Zadig était blessé plus dangereusement ; un coup de flèche reçu près de l’œil lui avait fait une plaie profonde. Sémire ne demandait aux dieux que la guérison de son amant. Ses yeux étaient nuit et jour baignés de larmes : elle attendait le moment où ceux de Zadig pourraient jouir de ses regards ; mais un abcès survenu à l’œil blessé fit tout craindre. On envoya jusqu’à Memphis chercher le grand médecin Hermès, qui vint avec un nombreux cortège. Il visita le malade, et déclara qu’il perdrait l’œil ; il prédit même le jour et l’heure où ce funeste accident devait arriver. « Si c’eût été l’œil droit, dit-il, je l’aurais guéri ; mais les plaies de l’œil gauche sont incurables. » Tout Babylone, en plaignant la destinée de Zadig, admira la profondeur de la science d’Hermès. Deux jours après l’abcès perça de lui-même ; Zadig fut guéri parfaitement. Hermès écrivit un livre où il lui prouva qu’il n’avait pas dû guérir. Zadig ne le lut point ; mais, dès qu’il put sortir, il se prépara à rendre visite à celle qui faisait l’espérance du bonheur de sa vie, et pour qui seule il voulait avoir des yeux. Sémire était à la campagne depuis trois jours. Il apprit en chemin que cette belle dame, ayant déclaré hautement qu’elle avait une aversion insurmontable pour les borgnes, venait de se marier à Orcan la nuit même. À cette nouvelle il tomba sans connaissance ; sa douleur le mit au bord du tombeau ; il fut longtemps malade, mais enfin la raison l’emporta sur son affliction ; et l’atrocité de ce qu’il éprouvait servit même à le consoler.

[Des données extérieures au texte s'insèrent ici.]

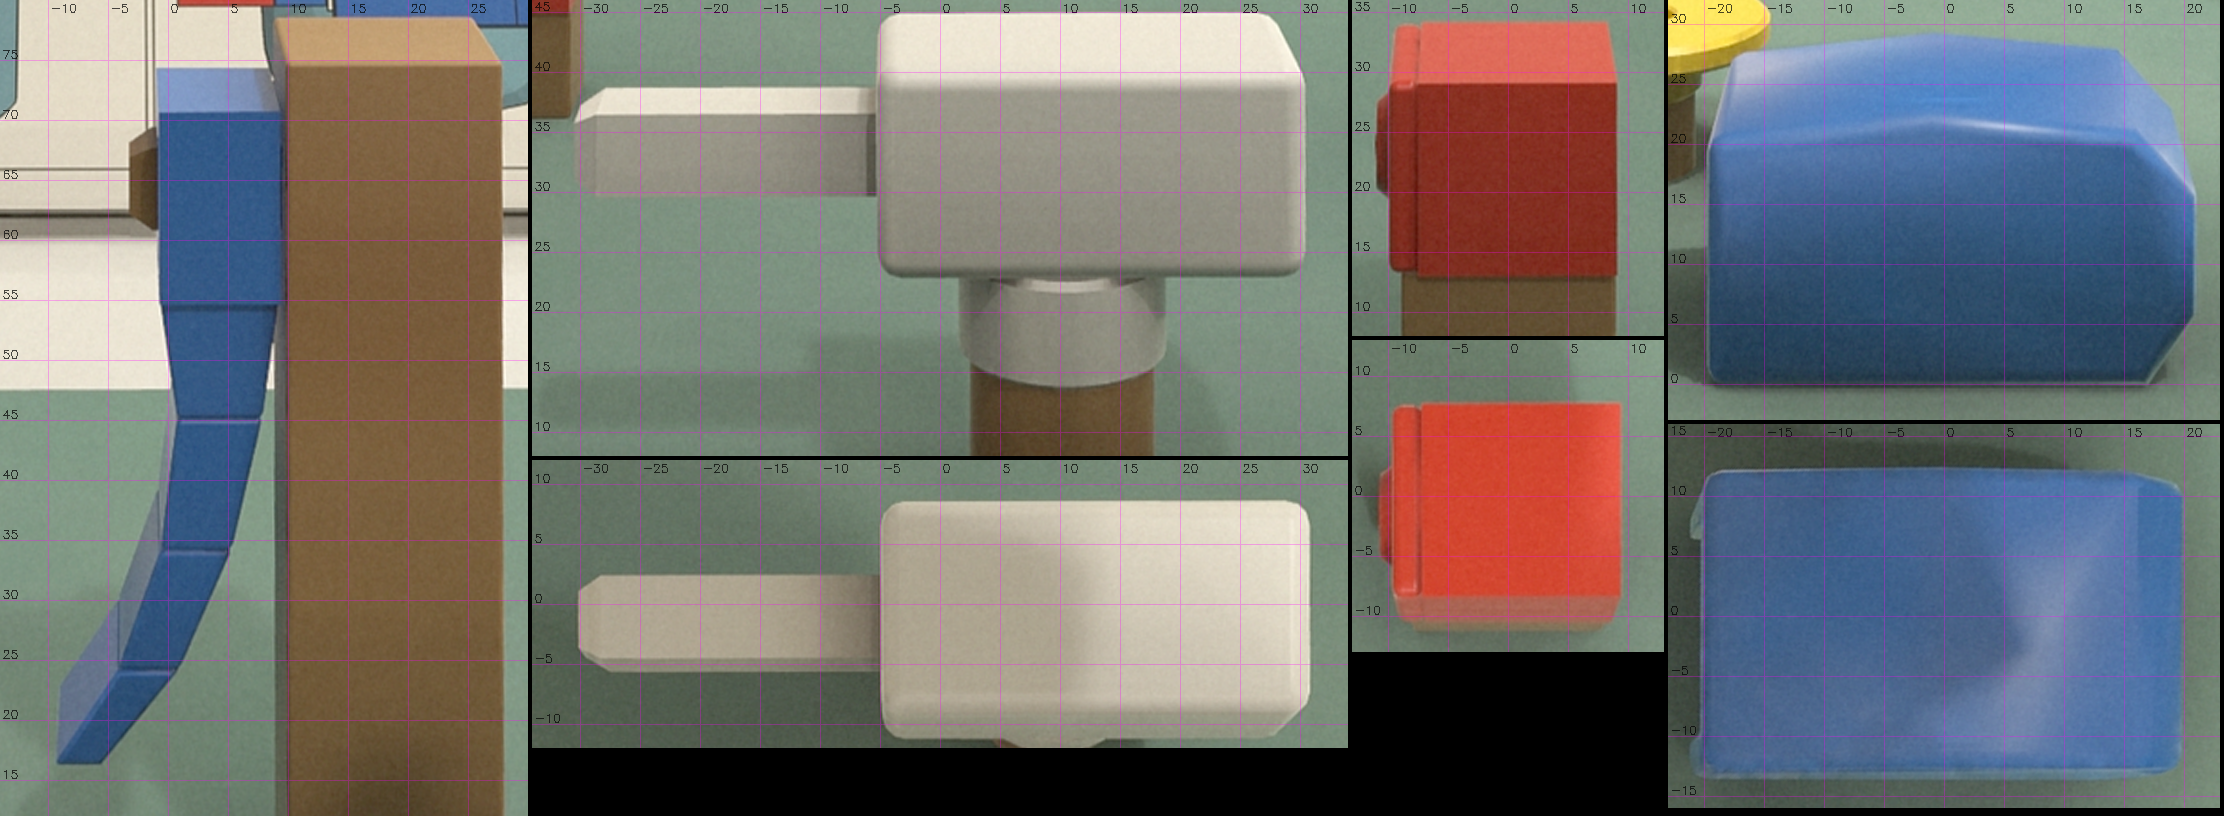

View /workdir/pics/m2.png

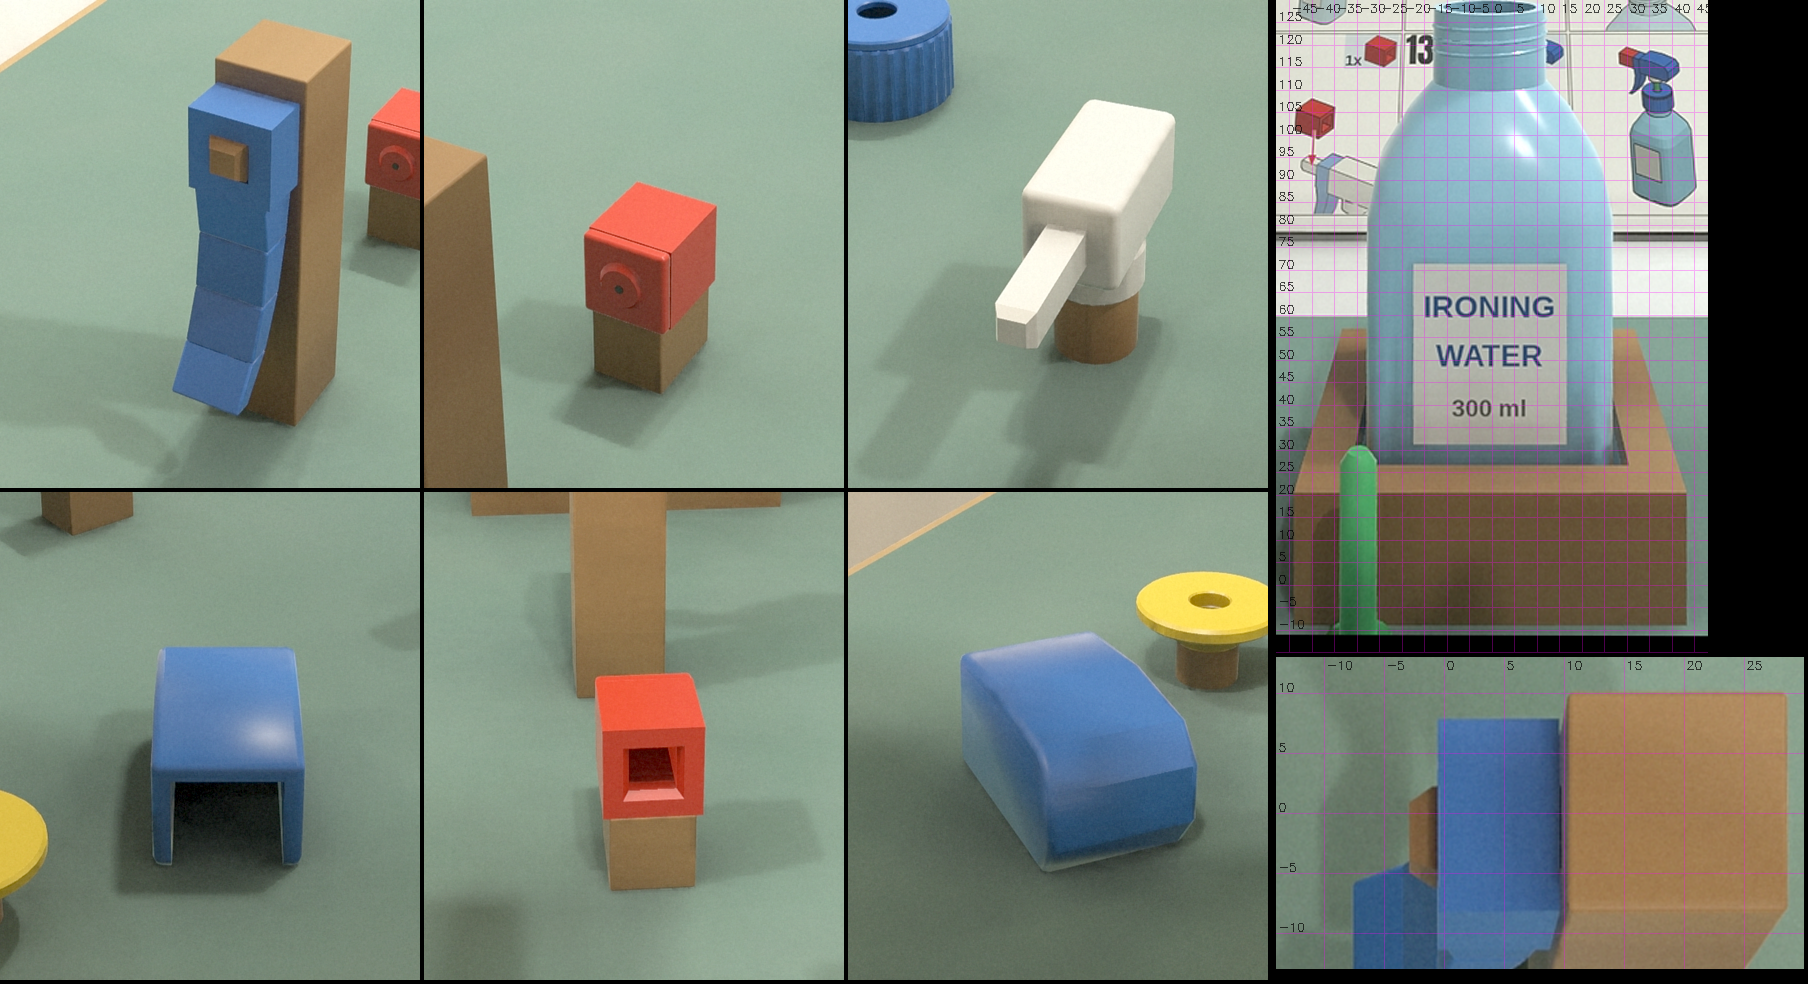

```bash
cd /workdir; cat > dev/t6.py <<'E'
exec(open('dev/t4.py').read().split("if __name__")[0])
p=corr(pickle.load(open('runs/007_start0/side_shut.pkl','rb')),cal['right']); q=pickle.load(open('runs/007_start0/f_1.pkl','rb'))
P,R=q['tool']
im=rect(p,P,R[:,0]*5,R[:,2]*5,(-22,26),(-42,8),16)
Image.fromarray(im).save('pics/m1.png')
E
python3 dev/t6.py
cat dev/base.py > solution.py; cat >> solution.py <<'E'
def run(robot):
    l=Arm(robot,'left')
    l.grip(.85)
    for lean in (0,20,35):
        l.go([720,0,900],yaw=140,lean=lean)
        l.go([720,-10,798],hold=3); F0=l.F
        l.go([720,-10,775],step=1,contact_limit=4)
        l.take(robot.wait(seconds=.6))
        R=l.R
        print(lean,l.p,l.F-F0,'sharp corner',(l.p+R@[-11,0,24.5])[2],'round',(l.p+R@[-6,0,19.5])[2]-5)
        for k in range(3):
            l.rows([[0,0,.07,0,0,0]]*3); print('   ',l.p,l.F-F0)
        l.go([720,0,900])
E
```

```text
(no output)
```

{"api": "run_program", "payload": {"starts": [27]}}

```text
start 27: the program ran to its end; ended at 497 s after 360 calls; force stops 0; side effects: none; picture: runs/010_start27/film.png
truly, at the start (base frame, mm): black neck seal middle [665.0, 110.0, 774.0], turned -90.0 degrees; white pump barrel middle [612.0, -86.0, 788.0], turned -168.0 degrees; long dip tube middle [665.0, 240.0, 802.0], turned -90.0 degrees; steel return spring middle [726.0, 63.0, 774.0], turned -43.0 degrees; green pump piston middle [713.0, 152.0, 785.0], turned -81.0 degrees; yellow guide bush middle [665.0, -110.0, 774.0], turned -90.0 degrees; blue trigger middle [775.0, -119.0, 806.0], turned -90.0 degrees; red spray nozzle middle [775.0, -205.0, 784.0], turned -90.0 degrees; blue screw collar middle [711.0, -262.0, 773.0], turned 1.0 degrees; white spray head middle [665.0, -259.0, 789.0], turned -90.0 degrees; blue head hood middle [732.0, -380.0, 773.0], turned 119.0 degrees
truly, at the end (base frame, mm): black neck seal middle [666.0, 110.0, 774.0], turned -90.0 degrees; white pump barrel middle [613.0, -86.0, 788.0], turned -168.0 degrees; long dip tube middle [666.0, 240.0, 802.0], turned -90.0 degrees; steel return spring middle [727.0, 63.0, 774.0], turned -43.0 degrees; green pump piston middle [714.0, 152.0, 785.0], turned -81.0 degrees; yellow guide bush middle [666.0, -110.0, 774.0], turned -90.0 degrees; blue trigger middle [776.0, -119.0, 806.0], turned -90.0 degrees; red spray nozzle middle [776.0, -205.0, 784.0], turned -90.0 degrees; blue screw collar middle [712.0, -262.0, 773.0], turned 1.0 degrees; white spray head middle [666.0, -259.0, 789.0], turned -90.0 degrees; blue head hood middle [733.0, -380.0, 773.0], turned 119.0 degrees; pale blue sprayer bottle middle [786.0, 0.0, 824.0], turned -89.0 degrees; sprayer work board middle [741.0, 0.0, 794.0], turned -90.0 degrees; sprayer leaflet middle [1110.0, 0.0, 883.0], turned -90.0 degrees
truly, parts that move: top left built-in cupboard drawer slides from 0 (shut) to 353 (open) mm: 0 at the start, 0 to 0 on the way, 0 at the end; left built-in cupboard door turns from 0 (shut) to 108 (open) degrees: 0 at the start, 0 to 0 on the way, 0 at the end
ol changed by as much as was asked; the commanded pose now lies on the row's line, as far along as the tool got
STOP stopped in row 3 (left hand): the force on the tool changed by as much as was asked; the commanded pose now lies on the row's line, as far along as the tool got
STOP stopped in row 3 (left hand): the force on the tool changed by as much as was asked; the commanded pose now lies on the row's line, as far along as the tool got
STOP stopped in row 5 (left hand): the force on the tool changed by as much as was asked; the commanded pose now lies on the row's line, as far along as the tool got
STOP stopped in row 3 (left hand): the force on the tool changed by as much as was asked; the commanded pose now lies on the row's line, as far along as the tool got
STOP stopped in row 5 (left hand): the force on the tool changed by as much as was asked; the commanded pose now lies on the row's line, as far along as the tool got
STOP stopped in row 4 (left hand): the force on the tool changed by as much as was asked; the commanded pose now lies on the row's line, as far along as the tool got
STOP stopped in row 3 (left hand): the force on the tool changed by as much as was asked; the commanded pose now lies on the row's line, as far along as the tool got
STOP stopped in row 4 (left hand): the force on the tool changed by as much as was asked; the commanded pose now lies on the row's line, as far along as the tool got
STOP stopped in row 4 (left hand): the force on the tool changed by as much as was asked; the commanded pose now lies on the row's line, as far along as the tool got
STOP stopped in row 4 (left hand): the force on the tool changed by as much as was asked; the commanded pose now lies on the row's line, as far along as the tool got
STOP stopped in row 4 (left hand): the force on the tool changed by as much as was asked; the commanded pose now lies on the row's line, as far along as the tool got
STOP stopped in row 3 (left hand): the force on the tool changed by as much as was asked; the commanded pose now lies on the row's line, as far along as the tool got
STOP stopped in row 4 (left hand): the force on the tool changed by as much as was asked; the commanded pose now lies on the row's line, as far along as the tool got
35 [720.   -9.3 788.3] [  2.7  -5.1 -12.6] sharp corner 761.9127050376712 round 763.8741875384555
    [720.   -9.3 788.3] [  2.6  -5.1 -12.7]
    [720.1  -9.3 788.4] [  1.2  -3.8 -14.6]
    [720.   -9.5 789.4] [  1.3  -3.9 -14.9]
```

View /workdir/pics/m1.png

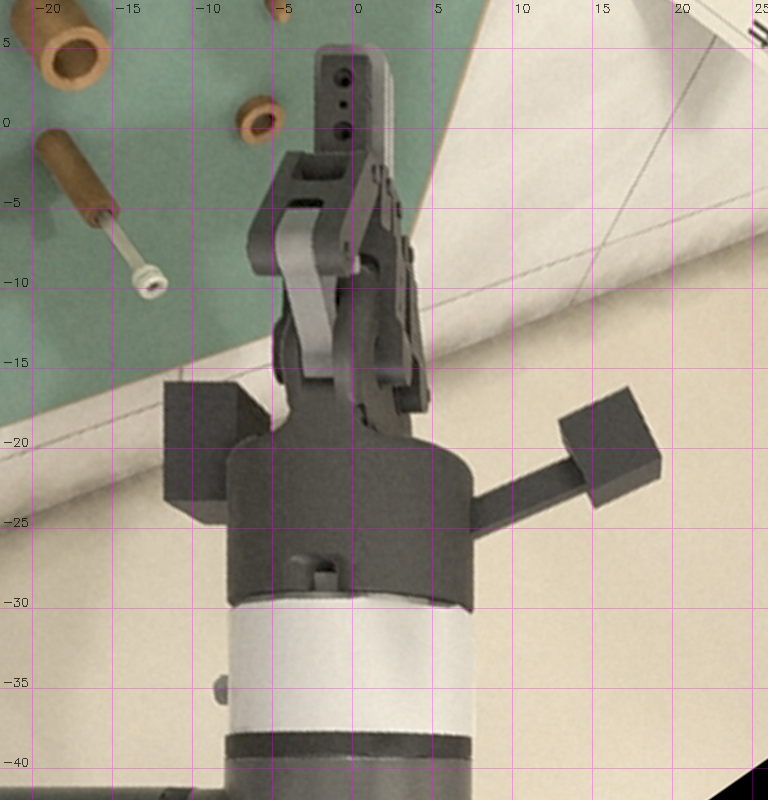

« Puisque j’ai essuyé, dit-il, un si cruel caprice d’une fille élevée à la cour, il faut que j’épouse une citoyenne. » Il choisit Azora, la plus sage et la mieux née de la ville ; il l’épousa, et vécut un mois avec elle dans les douceurs de l’union la plus tendre. Seulement il remarquait en elle un peu de légèreté, et beaucoup de penchant à trouver toujours que les jeunes gens les mieux faits étaient ceux qui avaient le plus d’esprit et de vertu.